Les Oracles : joyeux bûcher des vanités

Quel bonheur ! Mais quel bonheur de retrouver le style mordant et pince sans rire de Margaret Kennedy.
Il y a comme un parfum de Jane Austen pourtant, ami lecteur, ne vous y trompez pas.
Si ces deux-là ce seraient entendues comme larron en foire, hélas séparées par plus d’un siècle d’écart, Margaret Kennedy possède un terrain de jeu qui lui est propre. Elle cultive une certaine prédilection pour les huis clos dans de petits villages anglais et les défauts de l’âme humaine.

Après Le Festin et Divorce à l’anglaise, Les Oracles n’échappent pas à la règle et c’est sans aucun doute l’un de mes préférés.

Le rideau se lève sur cette fausse tragédie grecque un samedi soir, vers 22h, lorsqu’un orage incroyable s’abat sur le petit village de East Head. Et cet orage, mes amis, va être le déclencheur du plus mémorable des quiproquos.

En effet, ce soir-là, Mrs Rawson, auto proclamée mécène de l’artiste local Conrad Swann, a organisé une soirée pour dévoiler l’Apollon, dernière oeuvre du maître.

Elle y convie la petite élite d’East Head, notamment Dickie Pattinson, le notaire local, dont l’intelligence se morfond dans cet environnement étriqué.
Seulement voilà Conrad s’est évaporé, sans laisser de traces, laissant derrière lui enfants et concubine.
Les convives retenus de force par Martha se noient dans une morosité alcoolisée. L’orage s’abat alors sur la ville, coupant le courant et faisant tomber le rideau sur cette étrange soirée.

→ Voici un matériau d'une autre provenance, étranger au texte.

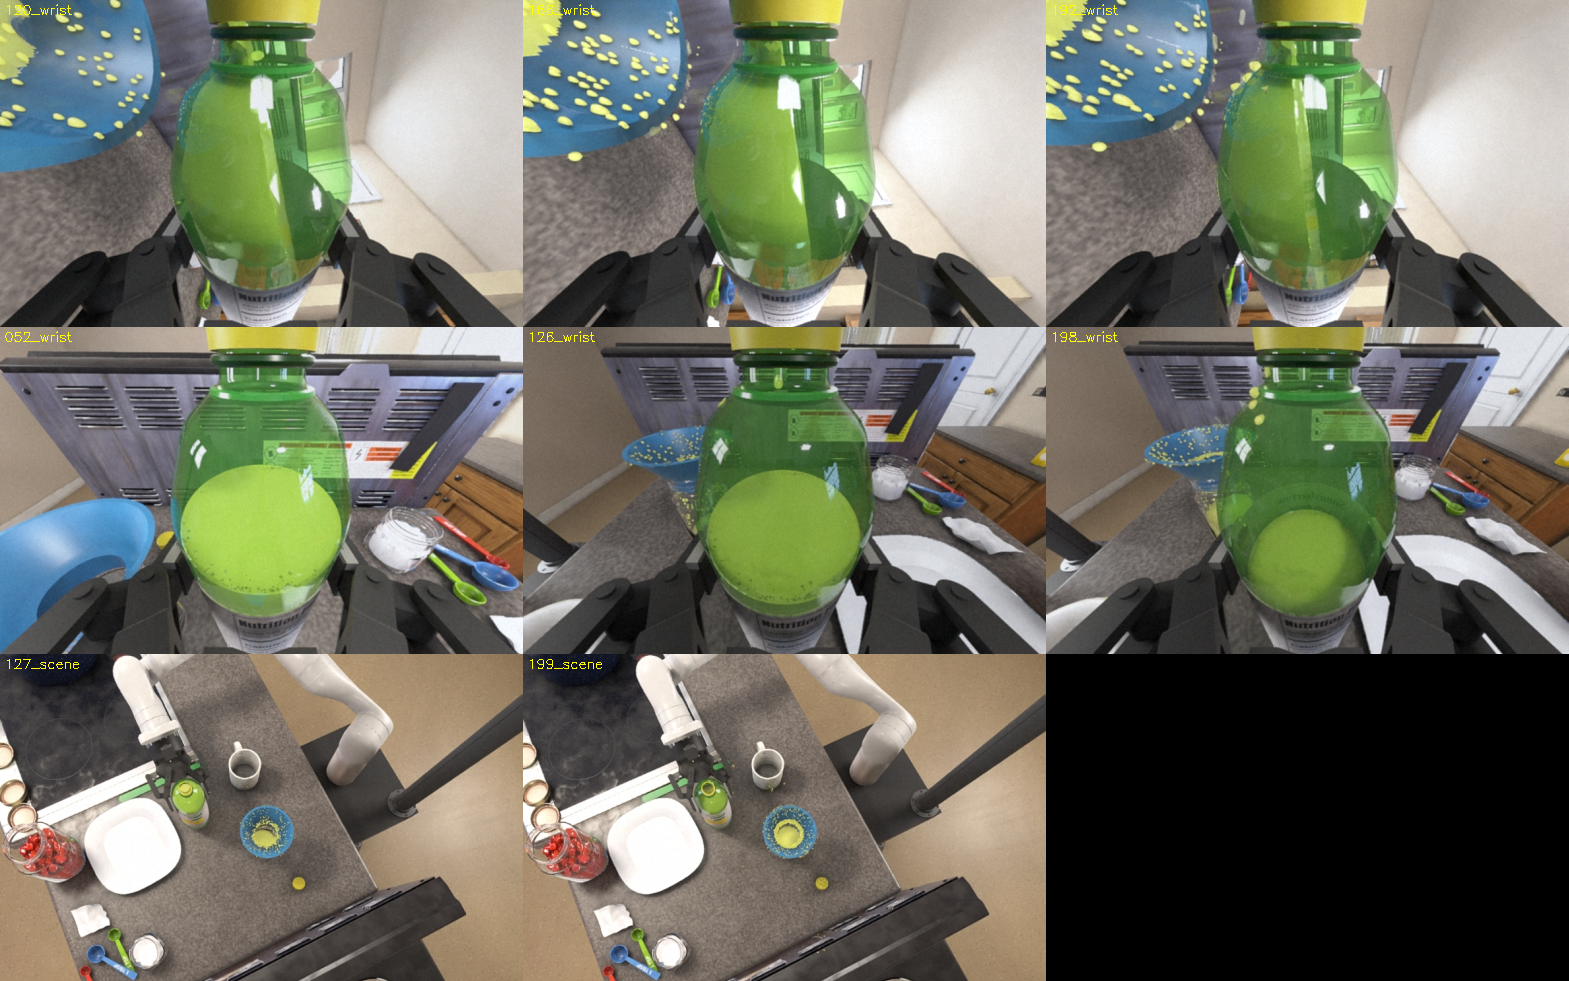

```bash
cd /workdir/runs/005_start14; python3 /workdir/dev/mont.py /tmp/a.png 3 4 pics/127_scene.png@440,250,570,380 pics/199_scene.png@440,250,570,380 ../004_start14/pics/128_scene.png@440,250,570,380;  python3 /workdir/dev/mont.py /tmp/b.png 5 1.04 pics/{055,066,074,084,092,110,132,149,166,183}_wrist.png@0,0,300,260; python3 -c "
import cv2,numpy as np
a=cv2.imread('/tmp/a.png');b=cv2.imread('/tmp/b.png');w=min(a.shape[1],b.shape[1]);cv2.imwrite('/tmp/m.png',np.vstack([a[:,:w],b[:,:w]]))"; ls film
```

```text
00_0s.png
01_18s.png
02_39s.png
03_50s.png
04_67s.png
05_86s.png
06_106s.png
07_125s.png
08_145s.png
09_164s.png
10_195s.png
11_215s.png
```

Le lendemain, la découverte de l’Apollon abandonné provoque une certaine gueule de bois et sème la zizanie dans cette petite communauté.
Conrad est-il un génie ou est-il devenu fou ? Alors qu’il n’y a alors toujours aucune trace de l’artiste, son ancien ami Frank Archer qui a refait surface lors cette soirée fatidique, dévoile alors une lettre où Conrad lui donne tout pouvoir sur l’Apollon, notamment de s’en débarrasser.

Dès lors les passions se déchaînent entre les partisans de l’Apollon et les sceptiques de l’art moderne. Les uns se démènent pour le faire acquérir par la petite ville alors que les autres crient à l’hérésie. L’appréciation qu’ont nos personnages de l’Apollon prend finalement plus d’importance que l’œuvre elle-même et chacun a à coeur d’exprimer une opinion bien tranchée.

De l’intrigue presque policière (mais où a diable disparu Swann et pourquoi ?) au questionnement existentiel autour de l’art et du sens de l’existence, Margaret Kennedy s’en donne à cœur joie.
Elle habille caustiquement ses personnages pour l’hiver, jouant des petites vanités de chacun, des mensonges, des gargarisassions des soi-disant connaisseurs d’Art, des jeux d’influence et de pouvoir dans ce type de petite ville de province.

Notable ou simple femme au foyer. Personne n’est épargné. Mais selon moi une mention spéciale au remontage de bretelles en règle fait par Mrs Hugues à Christina, la femme de Dickie.

 » On dirait que tu n’as pas mûri, Christina. Tu es restée la fillette imbue d’elle-même que tu étais à l’école. « 

Morceau choisi de ce moment savoureux. Net, sec et précis. Pourtant cette pauvre Christina aura un rôle crucial à jouer dans cette histoire.

Margaret Kennedy peint avec justesse et un humour grinçant le tableau des petites vanités humaines dans l’existence. Elle en tire une comédie acidulée aussi juste que savoureuse, étonnement moderne et parfaitement aboutie.

Quant au mystère du fameux Apollon, je vous promets que vous ne serez pas déçu du voyage. J’en ris encore ! Ô Art Moderne quand tu tiens.

Si vous êtes déjà tombé sous le charme de Margaret Kennedy, ou si vous avez une prédilection pour Jane Austen, ces Oracles sont à découvrir absolument. Croyez-moi sur parole, ils sont de bon augure !

A retrouver aux Editions de la Table Ronde.